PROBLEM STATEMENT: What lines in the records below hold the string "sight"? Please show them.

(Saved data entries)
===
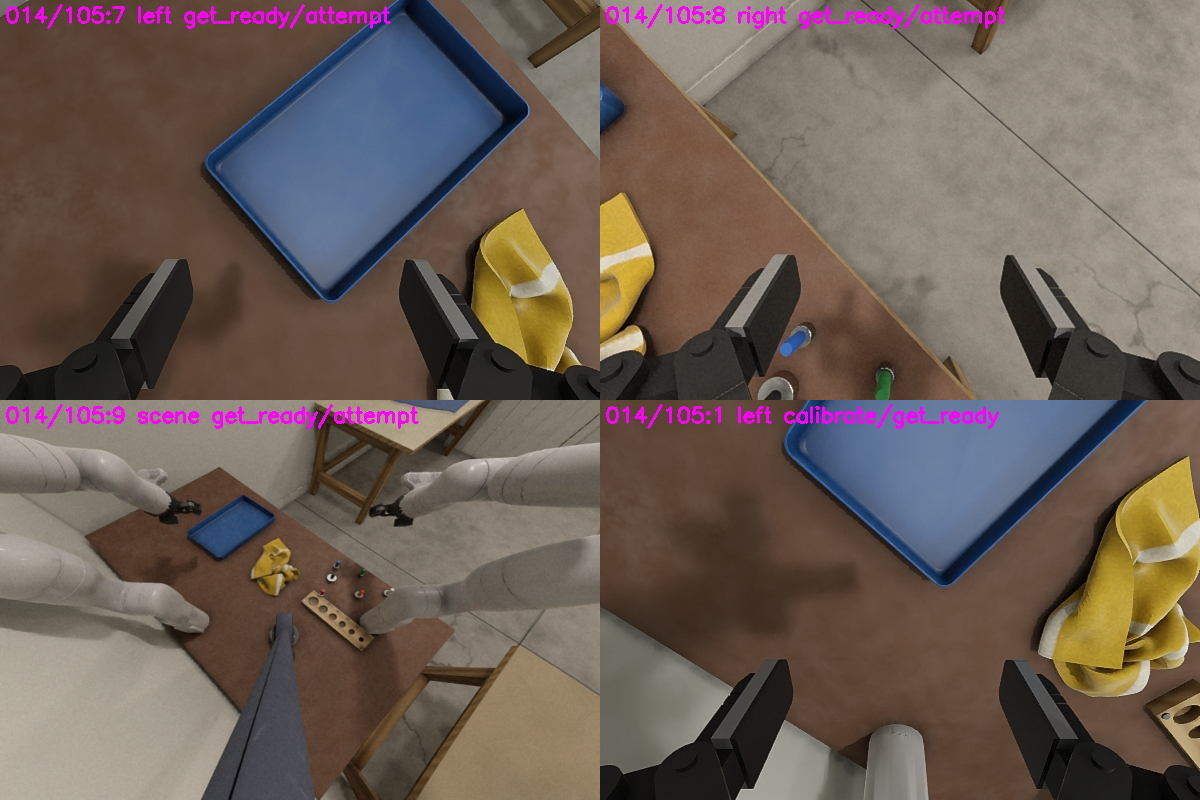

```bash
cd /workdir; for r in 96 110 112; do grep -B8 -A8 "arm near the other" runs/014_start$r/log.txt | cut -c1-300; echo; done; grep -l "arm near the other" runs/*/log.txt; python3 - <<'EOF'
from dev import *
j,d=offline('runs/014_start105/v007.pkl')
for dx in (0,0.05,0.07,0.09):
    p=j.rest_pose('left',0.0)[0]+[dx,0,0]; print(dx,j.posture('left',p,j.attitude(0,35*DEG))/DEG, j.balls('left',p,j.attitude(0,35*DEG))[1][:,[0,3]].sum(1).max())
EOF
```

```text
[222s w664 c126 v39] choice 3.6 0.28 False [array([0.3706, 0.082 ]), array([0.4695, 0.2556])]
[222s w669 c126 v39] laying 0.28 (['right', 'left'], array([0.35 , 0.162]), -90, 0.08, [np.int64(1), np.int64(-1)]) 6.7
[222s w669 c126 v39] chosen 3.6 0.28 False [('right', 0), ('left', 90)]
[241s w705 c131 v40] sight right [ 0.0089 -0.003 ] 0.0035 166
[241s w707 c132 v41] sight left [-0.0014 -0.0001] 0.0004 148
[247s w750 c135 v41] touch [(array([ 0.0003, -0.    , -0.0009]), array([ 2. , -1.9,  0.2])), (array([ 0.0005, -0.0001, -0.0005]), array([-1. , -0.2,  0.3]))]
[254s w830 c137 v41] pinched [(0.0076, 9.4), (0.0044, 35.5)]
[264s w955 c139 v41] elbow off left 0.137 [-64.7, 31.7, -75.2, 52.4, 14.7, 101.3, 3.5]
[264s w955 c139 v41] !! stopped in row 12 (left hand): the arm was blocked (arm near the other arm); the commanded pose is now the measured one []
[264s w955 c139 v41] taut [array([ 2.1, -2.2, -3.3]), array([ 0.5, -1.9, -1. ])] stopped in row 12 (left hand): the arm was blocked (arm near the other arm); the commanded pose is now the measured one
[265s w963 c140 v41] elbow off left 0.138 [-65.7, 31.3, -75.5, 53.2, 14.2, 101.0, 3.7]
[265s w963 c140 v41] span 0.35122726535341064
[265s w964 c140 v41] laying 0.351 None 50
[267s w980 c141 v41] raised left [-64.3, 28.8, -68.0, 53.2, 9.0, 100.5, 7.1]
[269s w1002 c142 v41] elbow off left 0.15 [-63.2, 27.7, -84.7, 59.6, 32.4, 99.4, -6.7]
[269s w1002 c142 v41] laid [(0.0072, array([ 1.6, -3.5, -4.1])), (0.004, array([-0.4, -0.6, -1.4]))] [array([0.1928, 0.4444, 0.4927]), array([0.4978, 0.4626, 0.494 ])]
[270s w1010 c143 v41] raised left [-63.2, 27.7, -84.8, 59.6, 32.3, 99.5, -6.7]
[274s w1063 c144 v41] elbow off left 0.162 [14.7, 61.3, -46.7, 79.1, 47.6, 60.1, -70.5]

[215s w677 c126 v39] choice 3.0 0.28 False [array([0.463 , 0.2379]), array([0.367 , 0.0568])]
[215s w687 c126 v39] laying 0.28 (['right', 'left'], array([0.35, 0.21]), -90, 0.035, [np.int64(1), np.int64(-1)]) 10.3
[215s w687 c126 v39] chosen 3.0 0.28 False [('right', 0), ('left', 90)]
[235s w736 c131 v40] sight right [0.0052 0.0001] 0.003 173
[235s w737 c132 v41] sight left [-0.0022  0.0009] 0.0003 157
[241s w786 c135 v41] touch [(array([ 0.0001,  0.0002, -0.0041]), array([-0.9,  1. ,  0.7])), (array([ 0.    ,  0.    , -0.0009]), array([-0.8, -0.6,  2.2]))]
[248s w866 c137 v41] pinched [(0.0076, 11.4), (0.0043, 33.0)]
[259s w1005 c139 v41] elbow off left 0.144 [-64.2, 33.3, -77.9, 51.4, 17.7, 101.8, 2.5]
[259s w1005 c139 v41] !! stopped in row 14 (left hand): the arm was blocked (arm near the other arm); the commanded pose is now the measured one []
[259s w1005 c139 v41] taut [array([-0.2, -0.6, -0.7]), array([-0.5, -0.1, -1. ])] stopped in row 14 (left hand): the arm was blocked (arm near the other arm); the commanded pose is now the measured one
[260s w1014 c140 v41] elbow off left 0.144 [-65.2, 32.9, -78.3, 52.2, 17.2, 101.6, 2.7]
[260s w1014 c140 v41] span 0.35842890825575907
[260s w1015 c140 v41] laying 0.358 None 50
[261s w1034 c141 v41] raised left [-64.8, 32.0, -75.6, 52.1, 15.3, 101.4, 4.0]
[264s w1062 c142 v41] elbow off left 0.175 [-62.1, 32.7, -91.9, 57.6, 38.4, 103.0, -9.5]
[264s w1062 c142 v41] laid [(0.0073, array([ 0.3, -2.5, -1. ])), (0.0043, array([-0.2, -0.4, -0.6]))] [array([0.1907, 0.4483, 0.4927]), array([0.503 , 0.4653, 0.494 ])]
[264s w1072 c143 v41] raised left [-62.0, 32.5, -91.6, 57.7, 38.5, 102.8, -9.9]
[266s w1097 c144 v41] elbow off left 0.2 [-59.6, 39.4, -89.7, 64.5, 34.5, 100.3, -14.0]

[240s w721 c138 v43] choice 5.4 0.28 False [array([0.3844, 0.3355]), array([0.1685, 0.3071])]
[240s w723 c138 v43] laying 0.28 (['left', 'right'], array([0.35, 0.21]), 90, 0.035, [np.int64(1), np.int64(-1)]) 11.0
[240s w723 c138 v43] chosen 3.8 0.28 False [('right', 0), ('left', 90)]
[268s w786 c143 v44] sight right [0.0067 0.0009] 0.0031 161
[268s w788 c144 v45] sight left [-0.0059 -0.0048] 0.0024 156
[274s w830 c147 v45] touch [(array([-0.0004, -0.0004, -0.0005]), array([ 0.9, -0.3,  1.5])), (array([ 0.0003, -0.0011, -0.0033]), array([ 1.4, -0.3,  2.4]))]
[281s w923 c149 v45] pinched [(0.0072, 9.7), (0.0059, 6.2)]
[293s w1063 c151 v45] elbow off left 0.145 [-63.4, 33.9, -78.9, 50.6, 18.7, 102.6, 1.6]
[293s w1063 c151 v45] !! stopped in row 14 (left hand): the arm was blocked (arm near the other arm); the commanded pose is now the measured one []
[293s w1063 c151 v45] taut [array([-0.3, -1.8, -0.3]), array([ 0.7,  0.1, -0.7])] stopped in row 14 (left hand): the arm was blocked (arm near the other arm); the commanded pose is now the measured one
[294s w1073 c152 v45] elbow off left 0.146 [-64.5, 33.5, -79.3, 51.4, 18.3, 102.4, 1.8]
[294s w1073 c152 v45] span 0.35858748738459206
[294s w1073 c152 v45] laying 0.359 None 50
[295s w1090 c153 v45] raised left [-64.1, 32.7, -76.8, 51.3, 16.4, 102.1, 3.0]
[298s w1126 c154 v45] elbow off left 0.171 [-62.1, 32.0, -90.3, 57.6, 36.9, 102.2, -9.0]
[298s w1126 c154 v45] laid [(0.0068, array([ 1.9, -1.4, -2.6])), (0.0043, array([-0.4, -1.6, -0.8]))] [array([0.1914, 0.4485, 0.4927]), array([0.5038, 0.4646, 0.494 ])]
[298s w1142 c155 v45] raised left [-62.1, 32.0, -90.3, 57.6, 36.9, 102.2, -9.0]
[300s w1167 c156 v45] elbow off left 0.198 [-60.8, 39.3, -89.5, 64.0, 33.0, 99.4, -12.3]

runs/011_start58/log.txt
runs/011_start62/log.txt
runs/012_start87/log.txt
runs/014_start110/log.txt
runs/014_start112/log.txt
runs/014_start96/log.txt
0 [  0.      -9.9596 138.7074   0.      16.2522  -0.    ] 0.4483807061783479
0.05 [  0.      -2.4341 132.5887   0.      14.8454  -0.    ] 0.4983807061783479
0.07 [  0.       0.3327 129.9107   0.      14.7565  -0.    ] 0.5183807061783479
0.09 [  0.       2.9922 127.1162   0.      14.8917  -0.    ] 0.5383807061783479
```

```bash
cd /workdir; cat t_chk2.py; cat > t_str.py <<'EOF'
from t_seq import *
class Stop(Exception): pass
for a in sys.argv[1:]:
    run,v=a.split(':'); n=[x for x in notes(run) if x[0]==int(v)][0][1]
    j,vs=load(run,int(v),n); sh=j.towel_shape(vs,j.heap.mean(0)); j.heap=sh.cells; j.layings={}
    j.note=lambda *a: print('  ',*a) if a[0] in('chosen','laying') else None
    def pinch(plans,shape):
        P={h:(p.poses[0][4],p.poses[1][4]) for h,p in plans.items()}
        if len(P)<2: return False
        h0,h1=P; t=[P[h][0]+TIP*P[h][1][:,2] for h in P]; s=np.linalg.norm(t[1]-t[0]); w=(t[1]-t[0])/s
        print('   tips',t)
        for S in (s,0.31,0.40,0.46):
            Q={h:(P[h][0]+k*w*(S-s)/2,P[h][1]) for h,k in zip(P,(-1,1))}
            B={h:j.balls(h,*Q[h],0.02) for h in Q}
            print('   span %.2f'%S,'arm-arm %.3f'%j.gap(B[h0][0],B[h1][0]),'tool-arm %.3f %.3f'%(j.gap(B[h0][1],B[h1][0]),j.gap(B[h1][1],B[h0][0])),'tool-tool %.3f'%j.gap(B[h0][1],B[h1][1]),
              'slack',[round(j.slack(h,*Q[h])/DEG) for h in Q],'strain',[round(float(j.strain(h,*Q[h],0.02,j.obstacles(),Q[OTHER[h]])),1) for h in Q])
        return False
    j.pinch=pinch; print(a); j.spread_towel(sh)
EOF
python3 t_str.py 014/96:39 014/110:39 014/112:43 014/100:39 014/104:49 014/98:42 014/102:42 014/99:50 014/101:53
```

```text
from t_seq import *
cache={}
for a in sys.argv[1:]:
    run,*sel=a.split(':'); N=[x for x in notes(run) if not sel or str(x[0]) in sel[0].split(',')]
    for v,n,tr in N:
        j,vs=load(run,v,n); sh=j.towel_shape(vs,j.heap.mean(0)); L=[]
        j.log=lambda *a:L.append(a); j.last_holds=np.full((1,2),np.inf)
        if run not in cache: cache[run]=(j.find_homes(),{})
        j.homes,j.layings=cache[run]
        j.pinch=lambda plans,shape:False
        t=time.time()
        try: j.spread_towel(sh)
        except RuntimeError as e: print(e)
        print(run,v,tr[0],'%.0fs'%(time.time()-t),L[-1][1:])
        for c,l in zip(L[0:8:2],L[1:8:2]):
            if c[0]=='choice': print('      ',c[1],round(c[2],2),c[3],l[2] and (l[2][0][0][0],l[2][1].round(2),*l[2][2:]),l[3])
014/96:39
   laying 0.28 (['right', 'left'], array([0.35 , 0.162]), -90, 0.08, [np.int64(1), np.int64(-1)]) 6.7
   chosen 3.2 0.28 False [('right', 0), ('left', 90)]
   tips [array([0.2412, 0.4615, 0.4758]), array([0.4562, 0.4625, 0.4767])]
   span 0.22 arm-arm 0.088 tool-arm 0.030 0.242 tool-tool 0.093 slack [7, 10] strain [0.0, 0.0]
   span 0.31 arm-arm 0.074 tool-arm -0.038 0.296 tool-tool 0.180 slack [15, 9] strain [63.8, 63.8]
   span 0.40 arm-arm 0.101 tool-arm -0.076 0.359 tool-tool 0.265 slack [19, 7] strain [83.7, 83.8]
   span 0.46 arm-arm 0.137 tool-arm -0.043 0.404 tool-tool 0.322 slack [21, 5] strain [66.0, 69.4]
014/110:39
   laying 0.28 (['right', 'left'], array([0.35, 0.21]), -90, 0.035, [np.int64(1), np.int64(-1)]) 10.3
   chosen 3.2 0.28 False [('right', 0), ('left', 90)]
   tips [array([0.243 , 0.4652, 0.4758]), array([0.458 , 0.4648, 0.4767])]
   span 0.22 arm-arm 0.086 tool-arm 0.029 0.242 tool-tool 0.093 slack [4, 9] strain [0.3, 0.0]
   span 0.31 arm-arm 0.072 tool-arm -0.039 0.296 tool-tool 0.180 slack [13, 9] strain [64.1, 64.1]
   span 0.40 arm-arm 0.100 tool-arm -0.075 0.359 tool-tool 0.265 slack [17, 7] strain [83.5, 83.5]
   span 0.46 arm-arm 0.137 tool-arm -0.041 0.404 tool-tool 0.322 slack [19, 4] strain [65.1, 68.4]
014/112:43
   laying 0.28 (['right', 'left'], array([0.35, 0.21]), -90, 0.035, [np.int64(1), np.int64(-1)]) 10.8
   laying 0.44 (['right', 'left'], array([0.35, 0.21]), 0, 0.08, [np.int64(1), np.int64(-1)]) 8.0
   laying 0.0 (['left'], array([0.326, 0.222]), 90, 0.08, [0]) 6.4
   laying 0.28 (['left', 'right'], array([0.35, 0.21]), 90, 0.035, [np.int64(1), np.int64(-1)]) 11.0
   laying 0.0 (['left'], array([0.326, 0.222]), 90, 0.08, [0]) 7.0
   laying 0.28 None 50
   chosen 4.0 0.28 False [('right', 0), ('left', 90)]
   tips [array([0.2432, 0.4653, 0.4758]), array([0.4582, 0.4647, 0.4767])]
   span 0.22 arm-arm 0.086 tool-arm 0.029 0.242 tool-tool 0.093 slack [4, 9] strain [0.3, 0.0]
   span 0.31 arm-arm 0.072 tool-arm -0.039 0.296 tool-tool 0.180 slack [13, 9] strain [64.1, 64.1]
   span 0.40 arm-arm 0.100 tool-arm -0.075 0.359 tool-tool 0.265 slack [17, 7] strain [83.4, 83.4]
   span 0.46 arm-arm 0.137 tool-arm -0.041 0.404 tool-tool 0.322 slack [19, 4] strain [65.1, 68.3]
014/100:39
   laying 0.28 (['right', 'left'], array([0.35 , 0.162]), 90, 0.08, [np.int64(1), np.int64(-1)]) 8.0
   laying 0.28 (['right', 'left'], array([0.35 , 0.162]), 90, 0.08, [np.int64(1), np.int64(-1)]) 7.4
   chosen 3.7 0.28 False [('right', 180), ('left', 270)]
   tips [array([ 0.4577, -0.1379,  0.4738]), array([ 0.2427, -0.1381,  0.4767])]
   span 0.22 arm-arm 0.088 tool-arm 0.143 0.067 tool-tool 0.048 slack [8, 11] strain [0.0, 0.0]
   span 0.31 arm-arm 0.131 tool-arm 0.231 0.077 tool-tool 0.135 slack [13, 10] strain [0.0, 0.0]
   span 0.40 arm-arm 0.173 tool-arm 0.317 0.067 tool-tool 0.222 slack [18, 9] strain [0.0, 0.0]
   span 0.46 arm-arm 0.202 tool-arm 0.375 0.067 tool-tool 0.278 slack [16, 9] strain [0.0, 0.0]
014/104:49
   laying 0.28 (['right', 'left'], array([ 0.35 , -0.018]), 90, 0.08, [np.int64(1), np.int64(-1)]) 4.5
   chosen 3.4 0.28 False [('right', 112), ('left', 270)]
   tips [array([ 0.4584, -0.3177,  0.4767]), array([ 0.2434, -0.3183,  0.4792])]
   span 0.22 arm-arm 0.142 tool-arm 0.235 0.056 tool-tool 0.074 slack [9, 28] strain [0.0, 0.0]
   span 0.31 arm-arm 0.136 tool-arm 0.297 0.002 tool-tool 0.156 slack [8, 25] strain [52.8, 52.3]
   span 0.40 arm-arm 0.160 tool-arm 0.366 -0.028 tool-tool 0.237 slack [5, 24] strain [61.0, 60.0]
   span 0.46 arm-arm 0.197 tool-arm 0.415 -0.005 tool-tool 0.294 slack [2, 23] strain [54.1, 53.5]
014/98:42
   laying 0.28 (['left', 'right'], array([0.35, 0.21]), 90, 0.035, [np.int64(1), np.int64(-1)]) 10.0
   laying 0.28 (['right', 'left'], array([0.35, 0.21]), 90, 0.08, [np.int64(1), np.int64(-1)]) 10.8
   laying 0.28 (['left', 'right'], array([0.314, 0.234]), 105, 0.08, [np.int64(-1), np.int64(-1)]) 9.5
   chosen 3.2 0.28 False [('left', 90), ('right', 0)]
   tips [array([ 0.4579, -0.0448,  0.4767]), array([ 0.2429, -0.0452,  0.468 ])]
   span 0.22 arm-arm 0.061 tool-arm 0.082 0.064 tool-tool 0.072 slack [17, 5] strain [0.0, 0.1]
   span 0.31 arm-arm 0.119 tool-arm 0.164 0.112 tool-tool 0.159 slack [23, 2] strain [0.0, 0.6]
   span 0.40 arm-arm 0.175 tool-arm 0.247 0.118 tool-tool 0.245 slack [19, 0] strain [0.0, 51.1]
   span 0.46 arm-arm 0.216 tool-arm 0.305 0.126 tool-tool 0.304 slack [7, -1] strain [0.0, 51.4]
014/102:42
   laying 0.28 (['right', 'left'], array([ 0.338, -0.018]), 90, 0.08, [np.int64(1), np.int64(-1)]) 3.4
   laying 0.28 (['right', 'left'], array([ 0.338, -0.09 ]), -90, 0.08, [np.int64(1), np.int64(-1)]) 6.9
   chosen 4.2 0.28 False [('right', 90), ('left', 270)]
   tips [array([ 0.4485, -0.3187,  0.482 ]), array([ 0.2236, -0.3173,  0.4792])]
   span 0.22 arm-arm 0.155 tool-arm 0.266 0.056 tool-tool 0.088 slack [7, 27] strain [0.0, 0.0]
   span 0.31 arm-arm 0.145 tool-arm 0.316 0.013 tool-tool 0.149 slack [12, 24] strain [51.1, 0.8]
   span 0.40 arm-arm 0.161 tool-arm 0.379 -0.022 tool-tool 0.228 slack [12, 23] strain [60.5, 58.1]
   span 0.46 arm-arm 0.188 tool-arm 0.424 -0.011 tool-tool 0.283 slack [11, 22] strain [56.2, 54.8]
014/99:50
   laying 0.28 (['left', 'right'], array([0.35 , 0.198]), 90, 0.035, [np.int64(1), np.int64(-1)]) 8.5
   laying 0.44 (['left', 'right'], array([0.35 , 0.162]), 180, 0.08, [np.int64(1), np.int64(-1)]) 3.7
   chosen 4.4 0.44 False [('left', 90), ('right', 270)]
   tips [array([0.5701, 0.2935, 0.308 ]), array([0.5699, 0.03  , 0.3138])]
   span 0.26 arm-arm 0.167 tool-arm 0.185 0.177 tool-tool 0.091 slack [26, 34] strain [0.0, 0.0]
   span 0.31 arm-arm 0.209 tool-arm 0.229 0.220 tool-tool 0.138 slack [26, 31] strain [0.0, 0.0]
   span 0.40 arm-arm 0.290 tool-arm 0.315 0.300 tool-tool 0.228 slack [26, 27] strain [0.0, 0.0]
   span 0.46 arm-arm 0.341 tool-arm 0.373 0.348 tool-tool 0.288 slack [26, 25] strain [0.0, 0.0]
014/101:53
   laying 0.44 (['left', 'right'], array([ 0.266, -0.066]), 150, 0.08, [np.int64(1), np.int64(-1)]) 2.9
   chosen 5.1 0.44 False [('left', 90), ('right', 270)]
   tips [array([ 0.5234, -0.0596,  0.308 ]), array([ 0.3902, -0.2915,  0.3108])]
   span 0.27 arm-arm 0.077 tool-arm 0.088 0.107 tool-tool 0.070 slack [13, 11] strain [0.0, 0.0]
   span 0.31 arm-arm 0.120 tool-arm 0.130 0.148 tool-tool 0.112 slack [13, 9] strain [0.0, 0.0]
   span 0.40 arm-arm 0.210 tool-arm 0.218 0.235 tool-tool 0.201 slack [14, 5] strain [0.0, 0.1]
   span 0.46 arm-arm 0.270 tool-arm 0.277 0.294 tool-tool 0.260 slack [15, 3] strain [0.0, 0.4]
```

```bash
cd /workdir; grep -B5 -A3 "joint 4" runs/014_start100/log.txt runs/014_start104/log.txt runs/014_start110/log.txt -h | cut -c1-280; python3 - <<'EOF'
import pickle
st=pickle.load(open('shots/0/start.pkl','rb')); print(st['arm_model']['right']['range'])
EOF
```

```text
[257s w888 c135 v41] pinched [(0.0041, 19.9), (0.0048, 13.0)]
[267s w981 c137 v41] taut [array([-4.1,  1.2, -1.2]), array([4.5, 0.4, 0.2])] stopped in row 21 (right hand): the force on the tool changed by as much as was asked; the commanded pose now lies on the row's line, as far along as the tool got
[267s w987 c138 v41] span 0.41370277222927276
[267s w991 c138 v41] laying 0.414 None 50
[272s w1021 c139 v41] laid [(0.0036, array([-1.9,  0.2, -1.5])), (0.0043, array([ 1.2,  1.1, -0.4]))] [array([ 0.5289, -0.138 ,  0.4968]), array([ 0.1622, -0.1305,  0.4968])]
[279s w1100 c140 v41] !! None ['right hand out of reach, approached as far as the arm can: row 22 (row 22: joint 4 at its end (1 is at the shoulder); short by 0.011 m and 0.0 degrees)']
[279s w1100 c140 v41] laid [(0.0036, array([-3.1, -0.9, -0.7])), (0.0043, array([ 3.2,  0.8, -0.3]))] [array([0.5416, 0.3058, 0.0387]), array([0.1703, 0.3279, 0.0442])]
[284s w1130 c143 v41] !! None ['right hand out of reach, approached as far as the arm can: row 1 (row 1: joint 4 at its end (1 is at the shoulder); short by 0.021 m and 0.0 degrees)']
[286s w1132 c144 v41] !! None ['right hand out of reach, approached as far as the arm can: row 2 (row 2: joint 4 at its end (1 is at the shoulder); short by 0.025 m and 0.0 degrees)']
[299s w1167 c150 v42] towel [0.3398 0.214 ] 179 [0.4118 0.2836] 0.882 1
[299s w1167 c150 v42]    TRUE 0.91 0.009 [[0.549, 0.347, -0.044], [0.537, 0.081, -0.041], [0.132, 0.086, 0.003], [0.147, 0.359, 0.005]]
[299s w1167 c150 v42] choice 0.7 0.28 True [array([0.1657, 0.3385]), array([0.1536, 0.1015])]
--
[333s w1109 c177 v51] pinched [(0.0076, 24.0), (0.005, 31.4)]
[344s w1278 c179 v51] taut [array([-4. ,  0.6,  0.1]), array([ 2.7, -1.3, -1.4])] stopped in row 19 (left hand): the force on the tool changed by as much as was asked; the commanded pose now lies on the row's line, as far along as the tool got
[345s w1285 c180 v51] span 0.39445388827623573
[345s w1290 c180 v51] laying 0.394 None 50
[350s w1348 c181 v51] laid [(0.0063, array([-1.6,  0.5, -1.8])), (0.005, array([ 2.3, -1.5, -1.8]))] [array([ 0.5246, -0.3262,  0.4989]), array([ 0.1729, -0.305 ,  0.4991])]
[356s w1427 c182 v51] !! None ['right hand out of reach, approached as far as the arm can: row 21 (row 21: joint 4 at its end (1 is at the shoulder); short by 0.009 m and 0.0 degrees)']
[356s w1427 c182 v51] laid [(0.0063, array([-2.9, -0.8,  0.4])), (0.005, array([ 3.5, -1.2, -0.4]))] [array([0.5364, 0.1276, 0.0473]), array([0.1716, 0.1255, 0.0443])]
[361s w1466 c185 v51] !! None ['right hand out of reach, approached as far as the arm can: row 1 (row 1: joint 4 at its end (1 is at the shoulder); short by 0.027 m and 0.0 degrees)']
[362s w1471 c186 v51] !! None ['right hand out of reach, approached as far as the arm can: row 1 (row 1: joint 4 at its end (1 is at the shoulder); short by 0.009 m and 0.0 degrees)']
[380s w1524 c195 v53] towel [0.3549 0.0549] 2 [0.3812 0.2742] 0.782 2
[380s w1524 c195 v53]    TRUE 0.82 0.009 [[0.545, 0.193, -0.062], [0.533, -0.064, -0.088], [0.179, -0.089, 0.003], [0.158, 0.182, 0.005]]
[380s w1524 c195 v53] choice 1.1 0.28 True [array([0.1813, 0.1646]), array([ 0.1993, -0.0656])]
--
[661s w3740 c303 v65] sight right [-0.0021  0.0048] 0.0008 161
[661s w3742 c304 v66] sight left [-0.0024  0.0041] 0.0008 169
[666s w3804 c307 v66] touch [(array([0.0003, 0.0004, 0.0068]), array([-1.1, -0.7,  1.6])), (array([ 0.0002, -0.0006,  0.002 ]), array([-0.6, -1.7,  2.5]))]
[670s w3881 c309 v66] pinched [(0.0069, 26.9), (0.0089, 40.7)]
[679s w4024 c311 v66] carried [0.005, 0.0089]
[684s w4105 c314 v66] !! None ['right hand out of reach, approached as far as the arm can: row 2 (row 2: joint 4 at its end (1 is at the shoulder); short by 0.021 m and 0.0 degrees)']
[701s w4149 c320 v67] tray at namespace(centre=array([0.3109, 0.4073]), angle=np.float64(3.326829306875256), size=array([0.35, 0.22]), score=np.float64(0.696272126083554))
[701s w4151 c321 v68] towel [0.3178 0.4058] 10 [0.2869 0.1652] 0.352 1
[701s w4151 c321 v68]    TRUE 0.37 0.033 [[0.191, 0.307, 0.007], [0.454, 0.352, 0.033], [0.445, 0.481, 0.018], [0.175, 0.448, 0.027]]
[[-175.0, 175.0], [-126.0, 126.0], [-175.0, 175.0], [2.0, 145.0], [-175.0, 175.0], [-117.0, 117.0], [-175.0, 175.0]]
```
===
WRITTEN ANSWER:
[241s w705 c131 v40] sight right [ 0.0089 -0.003 ] 0.0035 166
[241s w707 c132 v41] sight left [-0.0014 -0.0001] 0.0004 148
[235s w736 c131 v40] sight right [0.0052 0.0001] 0.003 173
[235s w737 c132 v41] sight left [-0.0022  0.0009] 0.0003 157
[268s w786 c143 v44] sight right [0.0067 0.0009] 0.0031 161
[268s w788 c144 v45] sight left [-0.0059 -0.0048] 0.0024 156
[661s w3740 c303 v65] sight right [-0.0021  0.0048] 0.0008 161
[661s w3742 c304 v66] sight left [-0.0024  0.0041] 0.0008 169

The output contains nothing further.